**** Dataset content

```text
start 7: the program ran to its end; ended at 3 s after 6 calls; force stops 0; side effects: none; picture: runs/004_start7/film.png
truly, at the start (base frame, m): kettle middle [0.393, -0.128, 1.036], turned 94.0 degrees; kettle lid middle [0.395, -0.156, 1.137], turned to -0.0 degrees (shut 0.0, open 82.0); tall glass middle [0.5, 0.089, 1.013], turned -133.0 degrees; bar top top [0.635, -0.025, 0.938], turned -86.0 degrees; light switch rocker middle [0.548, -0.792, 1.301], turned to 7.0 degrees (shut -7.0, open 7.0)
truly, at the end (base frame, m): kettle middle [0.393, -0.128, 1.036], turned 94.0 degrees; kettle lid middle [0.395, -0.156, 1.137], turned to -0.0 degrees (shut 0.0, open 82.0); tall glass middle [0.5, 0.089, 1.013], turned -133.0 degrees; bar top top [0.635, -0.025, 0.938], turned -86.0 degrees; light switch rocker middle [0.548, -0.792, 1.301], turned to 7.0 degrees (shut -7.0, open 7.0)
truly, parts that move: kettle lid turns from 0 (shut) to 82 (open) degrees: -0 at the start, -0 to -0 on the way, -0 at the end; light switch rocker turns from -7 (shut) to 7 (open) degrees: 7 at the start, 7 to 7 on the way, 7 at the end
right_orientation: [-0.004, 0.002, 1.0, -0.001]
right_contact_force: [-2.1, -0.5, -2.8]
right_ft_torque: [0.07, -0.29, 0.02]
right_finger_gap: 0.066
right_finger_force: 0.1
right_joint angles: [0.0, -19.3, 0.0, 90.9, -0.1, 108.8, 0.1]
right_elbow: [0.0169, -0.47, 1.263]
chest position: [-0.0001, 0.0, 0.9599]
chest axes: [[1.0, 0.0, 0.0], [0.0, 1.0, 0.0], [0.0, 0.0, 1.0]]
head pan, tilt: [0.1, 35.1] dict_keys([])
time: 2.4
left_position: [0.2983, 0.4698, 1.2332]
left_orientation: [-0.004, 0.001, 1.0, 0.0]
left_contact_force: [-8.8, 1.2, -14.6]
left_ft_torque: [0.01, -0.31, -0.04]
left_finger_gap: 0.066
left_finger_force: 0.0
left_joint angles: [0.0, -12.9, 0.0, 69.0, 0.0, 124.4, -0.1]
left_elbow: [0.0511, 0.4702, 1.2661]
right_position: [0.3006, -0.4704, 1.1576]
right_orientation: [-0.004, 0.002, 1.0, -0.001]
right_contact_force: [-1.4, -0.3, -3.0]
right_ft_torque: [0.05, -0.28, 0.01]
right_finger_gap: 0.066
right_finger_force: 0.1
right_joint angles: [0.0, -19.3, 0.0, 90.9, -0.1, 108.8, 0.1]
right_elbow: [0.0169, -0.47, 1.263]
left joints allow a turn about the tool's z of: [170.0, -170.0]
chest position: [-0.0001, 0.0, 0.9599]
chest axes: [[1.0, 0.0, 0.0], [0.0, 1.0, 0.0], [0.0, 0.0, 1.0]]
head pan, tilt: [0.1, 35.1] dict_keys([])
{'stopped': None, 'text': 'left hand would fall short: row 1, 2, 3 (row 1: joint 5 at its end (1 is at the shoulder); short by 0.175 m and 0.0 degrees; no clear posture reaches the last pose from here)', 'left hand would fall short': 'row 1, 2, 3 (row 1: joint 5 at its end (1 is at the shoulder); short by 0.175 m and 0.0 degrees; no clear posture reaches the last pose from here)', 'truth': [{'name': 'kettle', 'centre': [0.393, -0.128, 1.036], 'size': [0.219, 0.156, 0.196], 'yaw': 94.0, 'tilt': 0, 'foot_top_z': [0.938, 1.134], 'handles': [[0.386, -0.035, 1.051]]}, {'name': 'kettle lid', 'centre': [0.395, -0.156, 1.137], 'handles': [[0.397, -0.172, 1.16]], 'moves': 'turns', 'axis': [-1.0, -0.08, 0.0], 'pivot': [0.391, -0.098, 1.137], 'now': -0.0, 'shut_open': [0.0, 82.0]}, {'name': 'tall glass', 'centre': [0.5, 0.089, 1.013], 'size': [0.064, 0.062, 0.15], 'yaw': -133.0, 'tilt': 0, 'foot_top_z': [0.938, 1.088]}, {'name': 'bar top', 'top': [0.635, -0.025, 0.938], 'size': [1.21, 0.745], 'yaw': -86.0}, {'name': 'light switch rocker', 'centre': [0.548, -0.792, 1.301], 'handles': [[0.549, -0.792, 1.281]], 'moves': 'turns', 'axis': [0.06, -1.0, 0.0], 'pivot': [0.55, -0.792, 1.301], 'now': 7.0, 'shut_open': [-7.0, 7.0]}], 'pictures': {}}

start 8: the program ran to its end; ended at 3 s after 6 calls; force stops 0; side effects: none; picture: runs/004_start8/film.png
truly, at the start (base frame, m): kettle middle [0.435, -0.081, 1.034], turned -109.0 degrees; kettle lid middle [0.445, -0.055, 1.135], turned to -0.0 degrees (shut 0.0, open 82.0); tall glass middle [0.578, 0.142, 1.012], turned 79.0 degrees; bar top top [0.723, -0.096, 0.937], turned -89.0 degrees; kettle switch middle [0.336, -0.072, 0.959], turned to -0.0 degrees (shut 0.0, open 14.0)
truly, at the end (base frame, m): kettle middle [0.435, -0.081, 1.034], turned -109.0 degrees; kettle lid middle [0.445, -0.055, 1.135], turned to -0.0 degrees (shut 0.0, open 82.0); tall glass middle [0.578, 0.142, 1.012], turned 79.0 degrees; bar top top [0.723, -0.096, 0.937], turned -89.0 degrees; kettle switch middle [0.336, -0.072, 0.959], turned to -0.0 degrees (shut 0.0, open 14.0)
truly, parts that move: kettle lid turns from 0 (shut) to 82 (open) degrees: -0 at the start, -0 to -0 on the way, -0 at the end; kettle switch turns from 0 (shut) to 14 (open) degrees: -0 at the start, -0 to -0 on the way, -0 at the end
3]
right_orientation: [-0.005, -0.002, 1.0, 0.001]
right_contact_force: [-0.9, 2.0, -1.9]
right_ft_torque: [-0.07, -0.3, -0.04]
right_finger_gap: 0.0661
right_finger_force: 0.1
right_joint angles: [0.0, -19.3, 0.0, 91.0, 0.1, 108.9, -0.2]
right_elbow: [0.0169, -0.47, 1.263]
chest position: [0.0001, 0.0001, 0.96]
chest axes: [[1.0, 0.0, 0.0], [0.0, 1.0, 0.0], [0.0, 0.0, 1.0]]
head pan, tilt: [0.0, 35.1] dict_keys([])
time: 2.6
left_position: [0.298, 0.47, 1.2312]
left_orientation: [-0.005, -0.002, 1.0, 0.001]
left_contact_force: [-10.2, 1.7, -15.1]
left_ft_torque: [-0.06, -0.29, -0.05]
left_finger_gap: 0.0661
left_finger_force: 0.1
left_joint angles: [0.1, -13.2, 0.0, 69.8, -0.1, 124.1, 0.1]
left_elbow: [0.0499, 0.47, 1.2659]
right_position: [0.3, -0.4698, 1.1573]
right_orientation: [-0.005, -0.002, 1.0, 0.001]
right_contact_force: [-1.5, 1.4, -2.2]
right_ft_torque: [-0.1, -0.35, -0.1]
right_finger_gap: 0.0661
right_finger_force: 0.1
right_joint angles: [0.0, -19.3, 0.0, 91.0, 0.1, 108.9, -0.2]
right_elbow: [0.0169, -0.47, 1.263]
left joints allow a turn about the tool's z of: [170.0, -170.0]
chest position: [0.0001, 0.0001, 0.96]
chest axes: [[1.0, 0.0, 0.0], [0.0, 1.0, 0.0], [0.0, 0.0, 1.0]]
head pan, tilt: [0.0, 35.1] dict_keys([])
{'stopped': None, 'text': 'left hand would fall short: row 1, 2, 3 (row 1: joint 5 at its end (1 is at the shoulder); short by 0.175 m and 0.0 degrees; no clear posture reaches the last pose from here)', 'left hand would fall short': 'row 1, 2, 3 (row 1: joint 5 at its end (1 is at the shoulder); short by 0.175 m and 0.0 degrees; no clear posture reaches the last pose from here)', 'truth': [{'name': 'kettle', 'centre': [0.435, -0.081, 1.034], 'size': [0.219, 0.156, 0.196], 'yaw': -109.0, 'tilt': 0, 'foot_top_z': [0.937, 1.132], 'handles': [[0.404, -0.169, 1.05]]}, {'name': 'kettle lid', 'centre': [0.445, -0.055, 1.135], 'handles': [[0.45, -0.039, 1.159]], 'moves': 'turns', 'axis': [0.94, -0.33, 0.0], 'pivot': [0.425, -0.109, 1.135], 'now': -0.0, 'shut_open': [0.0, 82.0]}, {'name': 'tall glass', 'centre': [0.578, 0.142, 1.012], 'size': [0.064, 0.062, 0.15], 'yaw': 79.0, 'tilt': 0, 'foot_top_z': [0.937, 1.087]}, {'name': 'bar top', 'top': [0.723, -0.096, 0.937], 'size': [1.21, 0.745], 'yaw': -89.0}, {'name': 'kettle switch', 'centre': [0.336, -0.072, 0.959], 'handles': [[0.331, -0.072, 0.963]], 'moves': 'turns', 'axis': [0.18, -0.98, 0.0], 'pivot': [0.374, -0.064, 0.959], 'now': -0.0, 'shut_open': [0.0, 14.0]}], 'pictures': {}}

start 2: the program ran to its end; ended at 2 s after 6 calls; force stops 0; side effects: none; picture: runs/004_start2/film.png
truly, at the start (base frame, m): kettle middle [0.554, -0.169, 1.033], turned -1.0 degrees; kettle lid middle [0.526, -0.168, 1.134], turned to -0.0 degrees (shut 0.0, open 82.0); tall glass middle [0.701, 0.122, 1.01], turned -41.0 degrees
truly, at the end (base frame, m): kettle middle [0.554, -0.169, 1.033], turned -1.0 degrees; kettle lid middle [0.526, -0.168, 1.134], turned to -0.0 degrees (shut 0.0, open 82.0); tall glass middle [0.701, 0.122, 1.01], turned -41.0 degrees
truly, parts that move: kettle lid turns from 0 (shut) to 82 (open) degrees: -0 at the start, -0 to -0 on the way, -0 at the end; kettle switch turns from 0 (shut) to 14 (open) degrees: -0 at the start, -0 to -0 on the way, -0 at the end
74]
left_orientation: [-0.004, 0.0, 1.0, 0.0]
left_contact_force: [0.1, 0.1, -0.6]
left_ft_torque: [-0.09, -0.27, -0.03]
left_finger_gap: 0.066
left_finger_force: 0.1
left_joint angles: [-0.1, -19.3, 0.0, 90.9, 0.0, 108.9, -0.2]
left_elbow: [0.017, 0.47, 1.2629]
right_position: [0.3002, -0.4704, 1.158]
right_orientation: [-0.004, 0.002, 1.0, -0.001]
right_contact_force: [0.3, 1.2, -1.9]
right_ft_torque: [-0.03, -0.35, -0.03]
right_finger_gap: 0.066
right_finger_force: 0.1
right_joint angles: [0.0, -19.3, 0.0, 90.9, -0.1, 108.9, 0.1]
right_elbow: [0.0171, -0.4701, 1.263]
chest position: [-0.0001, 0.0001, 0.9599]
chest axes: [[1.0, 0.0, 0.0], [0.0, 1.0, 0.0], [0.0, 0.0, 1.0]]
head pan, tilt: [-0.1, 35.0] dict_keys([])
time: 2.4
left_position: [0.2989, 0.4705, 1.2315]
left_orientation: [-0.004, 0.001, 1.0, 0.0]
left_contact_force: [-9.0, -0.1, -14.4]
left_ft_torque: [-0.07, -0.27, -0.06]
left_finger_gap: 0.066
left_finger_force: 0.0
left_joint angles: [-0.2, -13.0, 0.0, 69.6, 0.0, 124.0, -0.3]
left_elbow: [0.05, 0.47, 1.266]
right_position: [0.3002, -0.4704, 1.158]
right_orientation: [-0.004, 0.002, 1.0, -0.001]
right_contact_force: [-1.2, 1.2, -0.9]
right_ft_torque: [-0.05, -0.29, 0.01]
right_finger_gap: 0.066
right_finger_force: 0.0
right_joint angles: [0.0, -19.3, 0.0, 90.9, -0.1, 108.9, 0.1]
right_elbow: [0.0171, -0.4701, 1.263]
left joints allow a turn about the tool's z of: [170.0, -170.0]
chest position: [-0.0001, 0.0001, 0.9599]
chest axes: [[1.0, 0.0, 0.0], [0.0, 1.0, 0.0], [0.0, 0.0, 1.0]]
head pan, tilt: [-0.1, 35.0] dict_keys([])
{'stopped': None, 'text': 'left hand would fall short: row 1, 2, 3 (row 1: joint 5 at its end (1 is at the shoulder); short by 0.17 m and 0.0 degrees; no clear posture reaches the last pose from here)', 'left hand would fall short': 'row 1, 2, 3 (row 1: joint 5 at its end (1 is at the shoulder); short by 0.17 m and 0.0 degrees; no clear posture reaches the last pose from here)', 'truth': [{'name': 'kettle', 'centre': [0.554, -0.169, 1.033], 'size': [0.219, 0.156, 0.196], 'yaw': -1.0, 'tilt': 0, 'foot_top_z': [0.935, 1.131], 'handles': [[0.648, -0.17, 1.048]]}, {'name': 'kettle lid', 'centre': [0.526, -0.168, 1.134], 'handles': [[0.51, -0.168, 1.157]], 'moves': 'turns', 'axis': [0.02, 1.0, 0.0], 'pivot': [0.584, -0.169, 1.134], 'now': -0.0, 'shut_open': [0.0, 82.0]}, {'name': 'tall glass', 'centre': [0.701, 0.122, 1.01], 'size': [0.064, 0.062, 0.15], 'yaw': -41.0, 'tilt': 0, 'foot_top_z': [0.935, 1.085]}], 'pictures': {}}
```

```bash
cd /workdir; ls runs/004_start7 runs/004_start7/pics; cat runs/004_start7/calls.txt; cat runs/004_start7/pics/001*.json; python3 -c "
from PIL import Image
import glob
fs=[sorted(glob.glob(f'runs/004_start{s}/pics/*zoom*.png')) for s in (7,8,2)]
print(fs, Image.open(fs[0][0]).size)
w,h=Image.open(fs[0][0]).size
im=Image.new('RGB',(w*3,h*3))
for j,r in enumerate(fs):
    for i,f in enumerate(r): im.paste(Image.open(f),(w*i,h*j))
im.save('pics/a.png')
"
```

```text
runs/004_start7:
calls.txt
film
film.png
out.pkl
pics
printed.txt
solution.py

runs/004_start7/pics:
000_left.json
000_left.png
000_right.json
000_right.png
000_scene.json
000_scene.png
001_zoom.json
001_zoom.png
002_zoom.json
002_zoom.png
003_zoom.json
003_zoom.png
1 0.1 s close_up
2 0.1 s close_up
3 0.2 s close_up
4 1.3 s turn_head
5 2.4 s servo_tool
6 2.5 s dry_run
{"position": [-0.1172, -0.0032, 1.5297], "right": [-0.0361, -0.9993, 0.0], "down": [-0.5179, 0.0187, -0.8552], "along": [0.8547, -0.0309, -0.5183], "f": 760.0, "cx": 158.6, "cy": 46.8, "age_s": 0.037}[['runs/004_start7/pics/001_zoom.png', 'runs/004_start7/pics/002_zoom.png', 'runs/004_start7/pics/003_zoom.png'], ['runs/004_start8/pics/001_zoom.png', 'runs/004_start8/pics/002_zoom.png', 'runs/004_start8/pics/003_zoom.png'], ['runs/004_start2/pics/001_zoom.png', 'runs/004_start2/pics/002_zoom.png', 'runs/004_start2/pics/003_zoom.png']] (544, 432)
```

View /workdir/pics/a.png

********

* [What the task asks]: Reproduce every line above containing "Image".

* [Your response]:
from PIL import Image
print(fs, Image.open(fs[0][0]).size)
w,h=Image.open(fs[0][0]).size
im=Image.new('RGB',(w*3,h*3))
    for i,f in enumerate(r): im.paste(Image.open(f),(w*i,h*j))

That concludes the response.